Usually Silvana drove the children to school, and, while Nino was still asleep, I took care of Imma. That day, however, I had arranged things so that I could stay out all morning; I wanted to see if I could find in the Biblioteca Nazionale an old volume by Roberto Bracco, entitled
In the World of Women
. Meanwhile, I advanced slowly through the morning traffic with that thought in mind. I was driving, I was answering the children’s questions, I was returning to a Nino made of two parts, one that belonged to me, the other alien. When, with countless warnings and bits of advice, I left Dede and Elsa at their respective schools, the thought had become an image and, as happened often in that period, had been transformed into the nucleus of a possible story. It could be, I said to myself as I descended toward the sea, a novel in which a woman marries the man she’s been in love with since childhood, but on their wedding night she realizes that while a part of his body belongs to her, the other part is physically inhabited by a childhood friend of hers. Then in a flash everything was swept away by a sort of domestic alarm bell: I had forgotten to buy diapers for Imma.

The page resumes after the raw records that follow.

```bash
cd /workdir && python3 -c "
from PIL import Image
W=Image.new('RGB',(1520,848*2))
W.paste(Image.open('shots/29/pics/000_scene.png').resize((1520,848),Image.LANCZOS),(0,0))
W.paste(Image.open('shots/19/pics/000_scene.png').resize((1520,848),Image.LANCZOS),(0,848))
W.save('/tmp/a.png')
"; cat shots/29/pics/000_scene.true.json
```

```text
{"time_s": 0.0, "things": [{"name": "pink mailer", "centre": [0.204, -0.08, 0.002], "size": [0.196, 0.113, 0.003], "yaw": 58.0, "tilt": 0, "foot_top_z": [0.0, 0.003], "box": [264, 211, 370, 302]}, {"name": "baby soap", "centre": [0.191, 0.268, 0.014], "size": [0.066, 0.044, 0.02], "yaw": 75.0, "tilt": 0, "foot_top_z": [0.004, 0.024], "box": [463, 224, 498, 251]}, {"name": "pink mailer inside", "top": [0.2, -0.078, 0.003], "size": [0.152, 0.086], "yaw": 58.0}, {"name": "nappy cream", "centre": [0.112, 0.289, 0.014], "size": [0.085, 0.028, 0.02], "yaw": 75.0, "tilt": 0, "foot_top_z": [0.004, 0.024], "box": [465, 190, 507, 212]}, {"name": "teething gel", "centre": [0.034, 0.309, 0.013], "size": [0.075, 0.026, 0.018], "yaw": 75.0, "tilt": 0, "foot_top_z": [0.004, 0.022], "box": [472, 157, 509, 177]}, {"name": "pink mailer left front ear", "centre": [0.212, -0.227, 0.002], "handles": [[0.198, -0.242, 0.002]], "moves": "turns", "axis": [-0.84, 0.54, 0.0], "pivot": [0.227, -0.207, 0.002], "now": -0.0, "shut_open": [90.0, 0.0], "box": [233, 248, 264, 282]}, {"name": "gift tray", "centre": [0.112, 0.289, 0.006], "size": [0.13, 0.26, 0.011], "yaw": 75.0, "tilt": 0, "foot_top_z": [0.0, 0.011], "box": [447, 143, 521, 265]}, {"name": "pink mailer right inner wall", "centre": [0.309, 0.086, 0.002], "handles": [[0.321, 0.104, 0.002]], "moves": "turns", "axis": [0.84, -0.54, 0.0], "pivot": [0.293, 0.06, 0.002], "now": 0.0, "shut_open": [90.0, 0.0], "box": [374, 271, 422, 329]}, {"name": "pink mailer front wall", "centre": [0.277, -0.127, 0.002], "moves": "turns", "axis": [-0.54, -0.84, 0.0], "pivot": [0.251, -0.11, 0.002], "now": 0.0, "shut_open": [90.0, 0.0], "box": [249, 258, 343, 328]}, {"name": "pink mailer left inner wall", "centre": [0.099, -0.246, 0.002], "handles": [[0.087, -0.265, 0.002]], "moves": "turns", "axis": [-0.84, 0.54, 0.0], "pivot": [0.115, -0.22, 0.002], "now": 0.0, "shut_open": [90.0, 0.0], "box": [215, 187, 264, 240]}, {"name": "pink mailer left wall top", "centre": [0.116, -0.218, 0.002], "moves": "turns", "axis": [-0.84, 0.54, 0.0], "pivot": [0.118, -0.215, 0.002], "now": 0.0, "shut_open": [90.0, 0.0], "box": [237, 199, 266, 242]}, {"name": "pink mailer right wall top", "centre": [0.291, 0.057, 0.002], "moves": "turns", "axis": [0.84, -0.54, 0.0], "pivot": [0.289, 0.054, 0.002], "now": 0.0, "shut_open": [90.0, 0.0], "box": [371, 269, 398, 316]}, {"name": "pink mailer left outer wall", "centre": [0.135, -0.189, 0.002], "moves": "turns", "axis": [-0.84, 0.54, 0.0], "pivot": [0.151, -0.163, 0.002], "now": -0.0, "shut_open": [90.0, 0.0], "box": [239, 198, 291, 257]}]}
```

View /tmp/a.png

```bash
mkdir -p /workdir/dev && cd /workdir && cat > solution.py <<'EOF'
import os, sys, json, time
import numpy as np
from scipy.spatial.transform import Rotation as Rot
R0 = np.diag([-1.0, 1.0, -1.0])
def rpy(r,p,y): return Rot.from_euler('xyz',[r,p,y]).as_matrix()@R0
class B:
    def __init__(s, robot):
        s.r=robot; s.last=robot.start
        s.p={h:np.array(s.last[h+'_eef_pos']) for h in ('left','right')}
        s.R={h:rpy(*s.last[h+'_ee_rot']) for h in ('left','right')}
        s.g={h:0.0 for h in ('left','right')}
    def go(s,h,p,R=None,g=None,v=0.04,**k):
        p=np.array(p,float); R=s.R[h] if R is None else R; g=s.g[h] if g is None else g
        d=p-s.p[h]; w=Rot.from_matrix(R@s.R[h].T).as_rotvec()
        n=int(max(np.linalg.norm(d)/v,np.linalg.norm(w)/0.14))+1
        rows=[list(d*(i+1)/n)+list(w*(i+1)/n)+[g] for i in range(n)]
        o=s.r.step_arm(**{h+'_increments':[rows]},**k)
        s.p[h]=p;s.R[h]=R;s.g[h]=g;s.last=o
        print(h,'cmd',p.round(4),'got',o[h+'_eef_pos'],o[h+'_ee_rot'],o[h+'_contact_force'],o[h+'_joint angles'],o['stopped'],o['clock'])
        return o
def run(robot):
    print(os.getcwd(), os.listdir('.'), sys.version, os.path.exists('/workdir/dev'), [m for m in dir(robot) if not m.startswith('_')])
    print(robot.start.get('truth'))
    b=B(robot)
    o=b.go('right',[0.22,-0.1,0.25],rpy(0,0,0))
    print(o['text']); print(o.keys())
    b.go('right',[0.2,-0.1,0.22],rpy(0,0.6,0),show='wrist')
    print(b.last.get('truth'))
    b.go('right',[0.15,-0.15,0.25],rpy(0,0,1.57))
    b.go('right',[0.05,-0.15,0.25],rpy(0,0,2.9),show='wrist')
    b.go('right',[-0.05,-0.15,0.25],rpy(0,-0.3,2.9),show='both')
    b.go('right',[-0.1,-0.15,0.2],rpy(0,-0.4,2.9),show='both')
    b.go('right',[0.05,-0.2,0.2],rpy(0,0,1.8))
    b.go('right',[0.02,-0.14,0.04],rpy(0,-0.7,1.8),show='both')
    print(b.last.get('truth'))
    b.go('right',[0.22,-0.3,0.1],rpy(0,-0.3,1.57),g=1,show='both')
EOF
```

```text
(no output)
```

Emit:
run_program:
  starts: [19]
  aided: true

Daily life frequently erupted, like a slap, making irrelevant if not ridiculous every meandering little fantasy. I pulled up, angry at myself. I was so burdened that, although I scrupulously wrote down on a notepad the things I needed to buy, I ended up forgetting the list itself. I fumed, I could never organize myself as I should. Nino had an important appointment for work, maybe he had already left, and anyway it was useless to count on him. I couldn’t send Silvana to the pharmacy because she would have had to leave the baby alone in the house. As a result there were no diapers, Imma couldn’t be changed and would have a rash for days. I went back to Via Tasso. I hurried to the pharmacy, I bought the diapers, I arrived home out of breath. I was sure I would hear Imma screaming from the landing but I opened the door with the key and entered a silent apartment.